Zhu Minghui, Xu Zhiwen, Wang Kunhao, Wang Ning, Li Yang
College of Computer Science and Technology, Jilin University, Changchun, Jilin 130012, P.R. China ; Key Laboratory of Symbolic Computation and Knowledge Engineering of the Ministry of Education, Jilin University, Changchun, Jilin 130012, P.R. China.
Oncol Lett. 2013 Oct;6(4):1133-1139. doi: 10.3892/ol.2013.1521. Epub 2013 Aug 9.

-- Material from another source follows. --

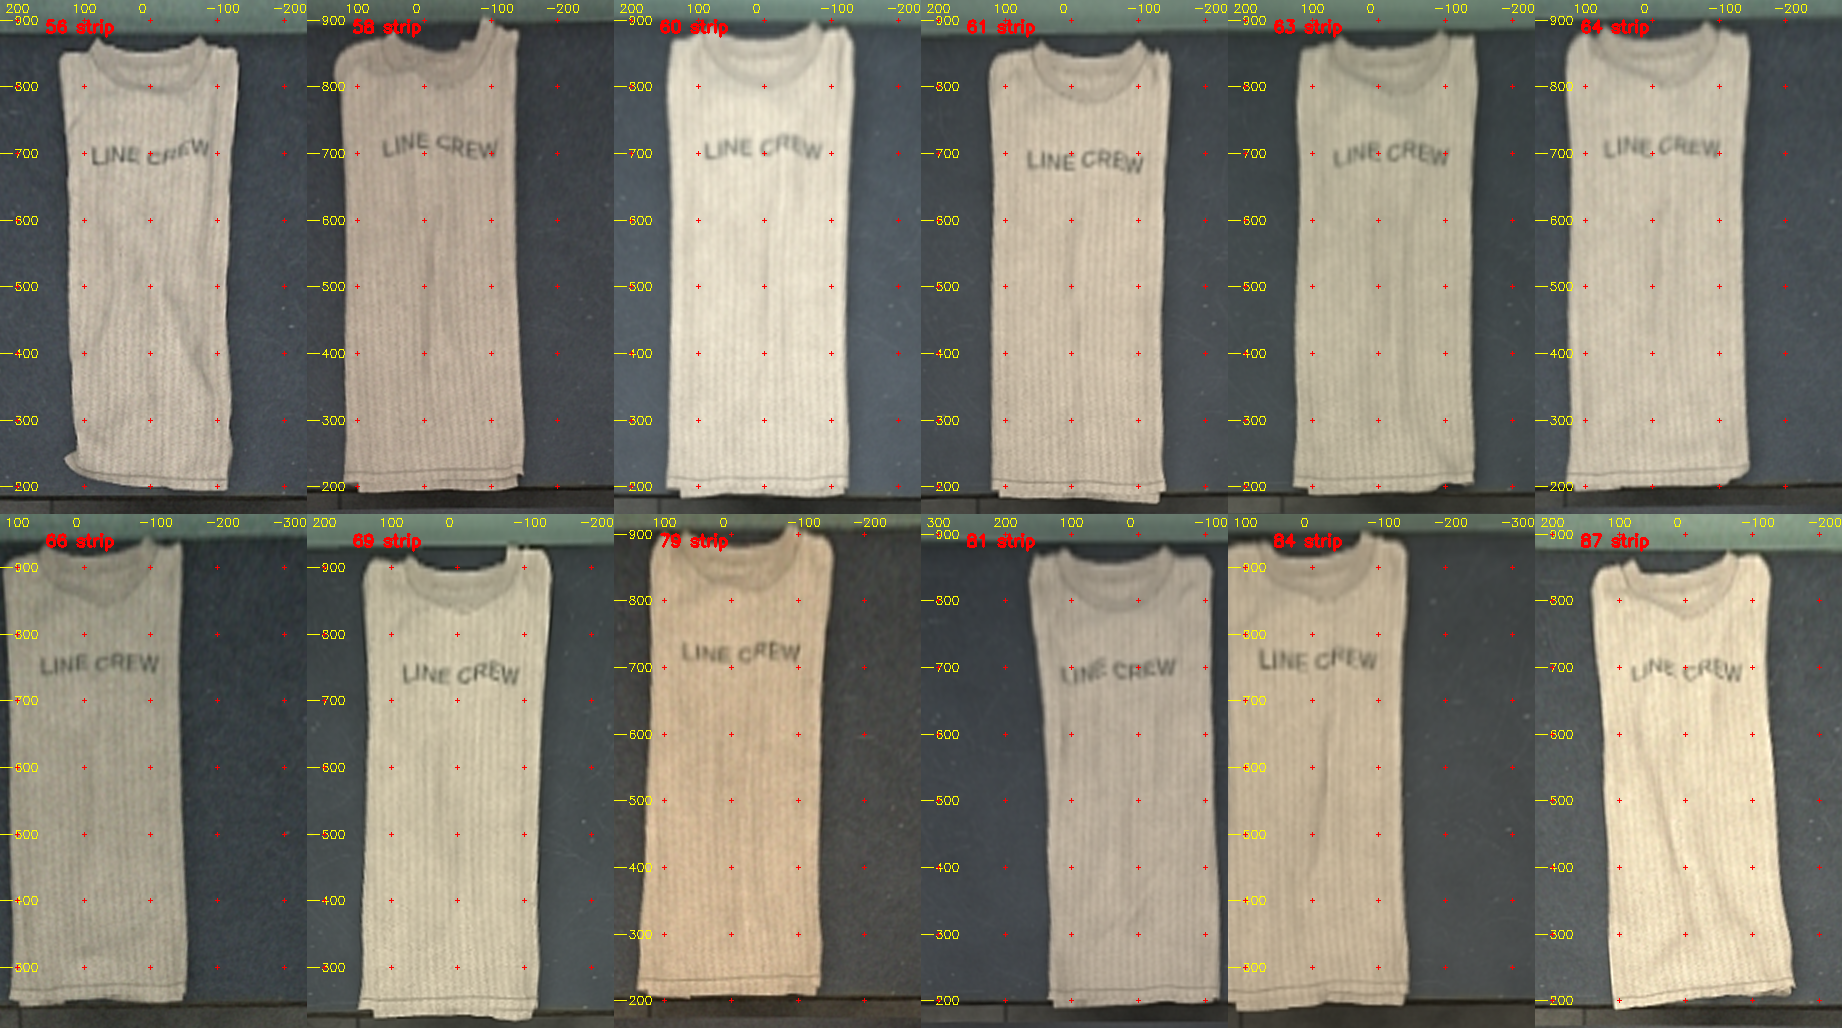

To date, scientists have obtained a substantial amount of knowledge with regard to genes and microRNAs (miRNAs) in pancreatic cancer (PC). However, deciphering the regulatory mechanism of these genes and miRNAs remains difficult. In the present study, three regulatory networks consisting of a differentially-expressed network, a related network and a global network, were constructed in order to identify the mechanisms and certain key miRNA and gene pathways in PC. The interactions between transcription factors (TFs) and miRNAs, miRNAs and target genes and an miRNA and its host gene were investigated. The present study compared and analyzed the similarities and differences between the three networks in order to distinguish the key pathways. Certain pathways involving the differentially-expressed genes and miRNAs demonstrated specific features. TP53 and hsa-miR-125b were observed to form a self-adaptation association. A further 16 significant differentially-expressed miRNAs were obtained and it was observed that an miRNA and its host gene exhibit specific features in PC, for example, hsa-miR-196a-1 and its host gene, HOXB7, form a self-adaptation association. The differentially-expressed network partially illuminated the mechanism of PC. The present study provides comprehensive data that is associated with PC and may aid future studies in obtaining pertinent data results with regards to PC. In the future, an improved understanding of PC may be obtained through an increased knowledge of the occurrence, mechanism, improvement, metastasis and treatment of the disease.
迄今为止,科学家们已经获得了大量关于胰腺癌(PC)中基因和微小RNA(miRNA)的知识。然而,解读这些基因和miRNA的调控机制仍然困难重重。在本研究中,构建了由差异表达网络、相关网络和全局网络组成的三个调控网络,以识别PC中的机制以及某些关键的miRNA和基因通路。研究了转录因子(TF)与miRNA、miRNA与靶基因以及miRNA与其宿主基因之间的相互作用。本研究对这三个网络之间的异同进行了比较和分析,以区分关键通路。某些涉及差异表达基因和miRNA的通路表现出特定特征。观察到TP53和hsa-miR-125b形成了一种自适应关联。还获得了另外16个显著差异表达的miRNA,并且观察到一个miRNA与其宿主基因在PC中呈现出特定特征,例如,hsa-miR-196a-1及其宿主基因HOXB7形成了一种自适应关联。差异表达网络部分阐明了PC的机制。本研究提供了与PC相关的全面数据,可能有助于未来的研究获得有关PC的相关数据结果。未来,通过增加对该疾病的发生、机制、改善、转移和治疗的了解,可能会对PC有更深入的认识。